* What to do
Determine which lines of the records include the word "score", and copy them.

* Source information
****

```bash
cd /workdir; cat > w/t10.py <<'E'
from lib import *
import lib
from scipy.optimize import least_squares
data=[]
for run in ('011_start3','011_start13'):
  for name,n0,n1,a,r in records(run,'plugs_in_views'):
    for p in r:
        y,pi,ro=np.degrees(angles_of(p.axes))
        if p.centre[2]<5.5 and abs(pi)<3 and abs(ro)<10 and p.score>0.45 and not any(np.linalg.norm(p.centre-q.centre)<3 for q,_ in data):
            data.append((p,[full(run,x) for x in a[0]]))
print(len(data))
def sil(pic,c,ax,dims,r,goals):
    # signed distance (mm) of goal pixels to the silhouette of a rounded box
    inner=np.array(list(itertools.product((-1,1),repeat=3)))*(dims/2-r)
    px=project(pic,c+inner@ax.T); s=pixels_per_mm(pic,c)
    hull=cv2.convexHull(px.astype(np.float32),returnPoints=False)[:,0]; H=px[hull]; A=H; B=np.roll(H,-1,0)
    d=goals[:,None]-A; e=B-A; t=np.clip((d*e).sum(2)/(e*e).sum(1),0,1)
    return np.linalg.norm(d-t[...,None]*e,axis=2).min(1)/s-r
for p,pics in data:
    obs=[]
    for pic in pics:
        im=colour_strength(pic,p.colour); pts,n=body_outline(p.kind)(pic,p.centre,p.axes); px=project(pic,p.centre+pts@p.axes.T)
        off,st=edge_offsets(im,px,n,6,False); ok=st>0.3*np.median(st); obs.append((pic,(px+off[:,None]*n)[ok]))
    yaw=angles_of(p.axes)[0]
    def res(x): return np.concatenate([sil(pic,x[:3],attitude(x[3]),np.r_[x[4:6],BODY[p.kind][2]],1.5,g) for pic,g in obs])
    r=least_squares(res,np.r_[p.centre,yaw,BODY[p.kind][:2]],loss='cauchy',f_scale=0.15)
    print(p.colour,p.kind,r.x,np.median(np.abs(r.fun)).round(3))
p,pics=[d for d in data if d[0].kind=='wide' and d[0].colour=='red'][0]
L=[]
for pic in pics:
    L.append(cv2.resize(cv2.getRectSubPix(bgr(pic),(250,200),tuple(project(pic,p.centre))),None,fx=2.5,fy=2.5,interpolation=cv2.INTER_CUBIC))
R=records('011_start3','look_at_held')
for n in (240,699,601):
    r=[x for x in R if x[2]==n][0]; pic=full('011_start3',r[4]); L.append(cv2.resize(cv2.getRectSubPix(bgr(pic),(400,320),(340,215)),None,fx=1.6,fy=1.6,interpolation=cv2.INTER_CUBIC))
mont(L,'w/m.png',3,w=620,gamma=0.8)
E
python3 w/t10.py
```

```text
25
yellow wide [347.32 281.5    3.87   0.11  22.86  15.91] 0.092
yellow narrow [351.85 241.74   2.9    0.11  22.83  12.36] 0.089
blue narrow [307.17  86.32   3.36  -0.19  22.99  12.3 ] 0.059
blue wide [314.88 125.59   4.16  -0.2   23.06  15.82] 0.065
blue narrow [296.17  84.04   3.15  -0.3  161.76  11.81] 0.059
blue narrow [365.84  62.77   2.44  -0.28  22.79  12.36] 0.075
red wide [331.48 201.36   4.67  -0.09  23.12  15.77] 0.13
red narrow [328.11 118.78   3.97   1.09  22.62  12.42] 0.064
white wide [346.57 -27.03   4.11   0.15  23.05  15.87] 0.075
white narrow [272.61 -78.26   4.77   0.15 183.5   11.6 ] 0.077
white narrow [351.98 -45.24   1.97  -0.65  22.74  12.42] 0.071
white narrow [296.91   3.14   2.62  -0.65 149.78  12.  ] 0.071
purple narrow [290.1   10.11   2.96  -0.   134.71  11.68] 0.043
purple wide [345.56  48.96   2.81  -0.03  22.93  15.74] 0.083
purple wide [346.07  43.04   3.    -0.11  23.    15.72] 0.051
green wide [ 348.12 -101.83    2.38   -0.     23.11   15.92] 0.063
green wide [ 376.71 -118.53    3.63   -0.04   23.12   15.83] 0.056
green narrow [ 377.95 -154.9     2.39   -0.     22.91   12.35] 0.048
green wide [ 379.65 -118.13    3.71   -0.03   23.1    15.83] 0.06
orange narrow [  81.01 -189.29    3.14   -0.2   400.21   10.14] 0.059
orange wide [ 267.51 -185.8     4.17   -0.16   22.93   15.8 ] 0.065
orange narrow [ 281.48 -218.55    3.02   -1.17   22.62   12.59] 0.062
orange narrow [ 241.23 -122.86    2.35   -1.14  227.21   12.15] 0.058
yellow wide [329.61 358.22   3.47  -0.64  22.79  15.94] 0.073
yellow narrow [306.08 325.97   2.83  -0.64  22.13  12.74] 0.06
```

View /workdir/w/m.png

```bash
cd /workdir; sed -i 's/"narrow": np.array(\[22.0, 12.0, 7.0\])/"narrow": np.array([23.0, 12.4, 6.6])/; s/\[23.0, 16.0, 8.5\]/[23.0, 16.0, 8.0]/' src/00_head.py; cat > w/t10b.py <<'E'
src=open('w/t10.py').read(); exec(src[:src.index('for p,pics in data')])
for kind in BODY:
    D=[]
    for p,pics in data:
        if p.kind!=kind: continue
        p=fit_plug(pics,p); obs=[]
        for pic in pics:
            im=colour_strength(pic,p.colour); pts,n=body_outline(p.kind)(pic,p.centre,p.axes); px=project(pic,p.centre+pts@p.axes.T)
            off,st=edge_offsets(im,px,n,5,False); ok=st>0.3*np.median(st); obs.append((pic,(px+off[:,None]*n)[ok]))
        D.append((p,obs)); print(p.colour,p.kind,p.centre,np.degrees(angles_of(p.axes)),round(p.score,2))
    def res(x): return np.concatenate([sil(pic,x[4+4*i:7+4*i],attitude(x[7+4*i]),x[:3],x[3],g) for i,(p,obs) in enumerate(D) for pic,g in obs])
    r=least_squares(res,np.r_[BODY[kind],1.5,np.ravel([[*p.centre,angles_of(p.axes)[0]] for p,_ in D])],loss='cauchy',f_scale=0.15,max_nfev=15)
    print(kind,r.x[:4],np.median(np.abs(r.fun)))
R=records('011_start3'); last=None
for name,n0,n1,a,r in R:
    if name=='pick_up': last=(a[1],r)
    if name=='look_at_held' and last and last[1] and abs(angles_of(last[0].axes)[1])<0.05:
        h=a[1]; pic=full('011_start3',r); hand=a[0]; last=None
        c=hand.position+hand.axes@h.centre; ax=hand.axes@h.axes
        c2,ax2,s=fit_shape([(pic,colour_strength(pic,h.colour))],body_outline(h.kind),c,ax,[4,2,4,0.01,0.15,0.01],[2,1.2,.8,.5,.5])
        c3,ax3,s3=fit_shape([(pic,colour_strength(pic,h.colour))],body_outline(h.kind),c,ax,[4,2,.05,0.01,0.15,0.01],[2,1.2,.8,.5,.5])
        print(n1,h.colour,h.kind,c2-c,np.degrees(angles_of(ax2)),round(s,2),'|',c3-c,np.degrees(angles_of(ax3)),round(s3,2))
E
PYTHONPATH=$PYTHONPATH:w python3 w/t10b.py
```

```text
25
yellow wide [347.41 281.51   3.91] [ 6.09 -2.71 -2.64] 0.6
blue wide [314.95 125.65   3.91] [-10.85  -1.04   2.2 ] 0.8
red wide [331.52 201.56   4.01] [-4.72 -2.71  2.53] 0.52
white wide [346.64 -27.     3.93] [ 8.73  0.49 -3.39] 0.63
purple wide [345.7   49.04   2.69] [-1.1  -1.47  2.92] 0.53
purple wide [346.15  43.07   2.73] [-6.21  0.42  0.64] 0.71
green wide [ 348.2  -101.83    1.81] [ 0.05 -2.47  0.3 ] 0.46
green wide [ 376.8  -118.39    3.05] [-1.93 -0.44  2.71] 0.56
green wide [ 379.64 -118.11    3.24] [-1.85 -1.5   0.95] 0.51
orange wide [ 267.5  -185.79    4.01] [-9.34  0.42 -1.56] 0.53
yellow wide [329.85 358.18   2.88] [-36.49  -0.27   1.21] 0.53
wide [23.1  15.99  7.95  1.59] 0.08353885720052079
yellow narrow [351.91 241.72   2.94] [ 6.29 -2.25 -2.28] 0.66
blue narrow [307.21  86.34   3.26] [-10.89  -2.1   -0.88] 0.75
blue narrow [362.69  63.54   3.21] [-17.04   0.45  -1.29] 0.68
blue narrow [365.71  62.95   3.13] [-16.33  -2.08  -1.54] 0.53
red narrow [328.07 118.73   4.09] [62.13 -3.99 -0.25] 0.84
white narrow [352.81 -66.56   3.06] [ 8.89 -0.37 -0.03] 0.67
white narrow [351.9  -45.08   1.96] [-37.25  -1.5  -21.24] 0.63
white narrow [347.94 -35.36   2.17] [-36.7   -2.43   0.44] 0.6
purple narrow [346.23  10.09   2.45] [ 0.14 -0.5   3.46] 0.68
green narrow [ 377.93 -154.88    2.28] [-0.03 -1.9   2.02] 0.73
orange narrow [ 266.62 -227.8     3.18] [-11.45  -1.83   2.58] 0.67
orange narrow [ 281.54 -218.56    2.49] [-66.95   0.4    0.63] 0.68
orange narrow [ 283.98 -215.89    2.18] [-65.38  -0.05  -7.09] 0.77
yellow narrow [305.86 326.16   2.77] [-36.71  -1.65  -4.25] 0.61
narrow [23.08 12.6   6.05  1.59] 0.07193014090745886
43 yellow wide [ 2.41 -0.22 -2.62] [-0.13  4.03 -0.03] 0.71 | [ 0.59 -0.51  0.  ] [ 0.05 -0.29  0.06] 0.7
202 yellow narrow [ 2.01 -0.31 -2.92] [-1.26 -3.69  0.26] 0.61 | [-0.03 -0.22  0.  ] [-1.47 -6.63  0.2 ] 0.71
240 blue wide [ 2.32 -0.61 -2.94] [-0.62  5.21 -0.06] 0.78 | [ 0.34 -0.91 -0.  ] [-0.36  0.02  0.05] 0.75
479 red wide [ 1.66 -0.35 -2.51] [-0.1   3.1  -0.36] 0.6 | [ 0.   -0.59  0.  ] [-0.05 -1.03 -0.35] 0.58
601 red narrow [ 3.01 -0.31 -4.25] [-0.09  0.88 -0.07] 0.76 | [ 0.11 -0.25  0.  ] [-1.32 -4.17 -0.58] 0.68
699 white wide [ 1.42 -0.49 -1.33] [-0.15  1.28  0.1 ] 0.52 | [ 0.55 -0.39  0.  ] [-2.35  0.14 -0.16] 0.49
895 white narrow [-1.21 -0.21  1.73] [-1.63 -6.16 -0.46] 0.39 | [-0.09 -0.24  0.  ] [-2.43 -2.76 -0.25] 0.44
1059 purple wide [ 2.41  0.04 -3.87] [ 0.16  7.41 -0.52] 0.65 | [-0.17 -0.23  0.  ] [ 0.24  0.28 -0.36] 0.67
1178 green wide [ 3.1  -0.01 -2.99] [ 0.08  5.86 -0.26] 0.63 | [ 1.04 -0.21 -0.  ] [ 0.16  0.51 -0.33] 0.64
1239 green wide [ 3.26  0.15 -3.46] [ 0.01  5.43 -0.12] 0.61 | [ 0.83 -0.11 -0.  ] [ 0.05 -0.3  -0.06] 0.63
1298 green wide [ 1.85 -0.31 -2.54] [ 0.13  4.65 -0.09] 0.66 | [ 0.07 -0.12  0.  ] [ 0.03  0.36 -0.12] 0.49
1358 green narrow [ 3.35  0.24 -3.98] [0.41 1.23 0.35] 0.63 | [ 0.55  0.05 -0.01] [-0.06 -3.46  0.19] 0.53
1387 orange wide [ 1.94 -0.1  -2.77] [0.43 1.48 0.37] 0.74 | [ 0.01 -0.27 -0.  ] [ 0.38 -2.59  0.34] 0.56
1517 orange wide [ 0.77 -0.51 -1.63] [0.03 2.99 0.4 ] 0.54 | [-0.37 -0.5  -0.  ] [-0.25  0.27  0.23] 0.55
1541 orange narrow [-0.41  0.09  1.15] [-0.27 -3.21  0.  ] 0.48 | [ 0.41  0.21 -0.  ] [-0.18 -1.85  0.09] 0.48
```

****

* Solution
        if p.centre[2]<5.5 and abs(pi)<3 and abs(ro)<10 and p.score>0.45 and not any(np.linalg.norm(p.centre-q.centre)<3 for q,_ in data):
        D.append((p,obs)); print(p.colour,p.kind,p.centre,np.degrees(angles_of(p.axes)),round(p.score,2))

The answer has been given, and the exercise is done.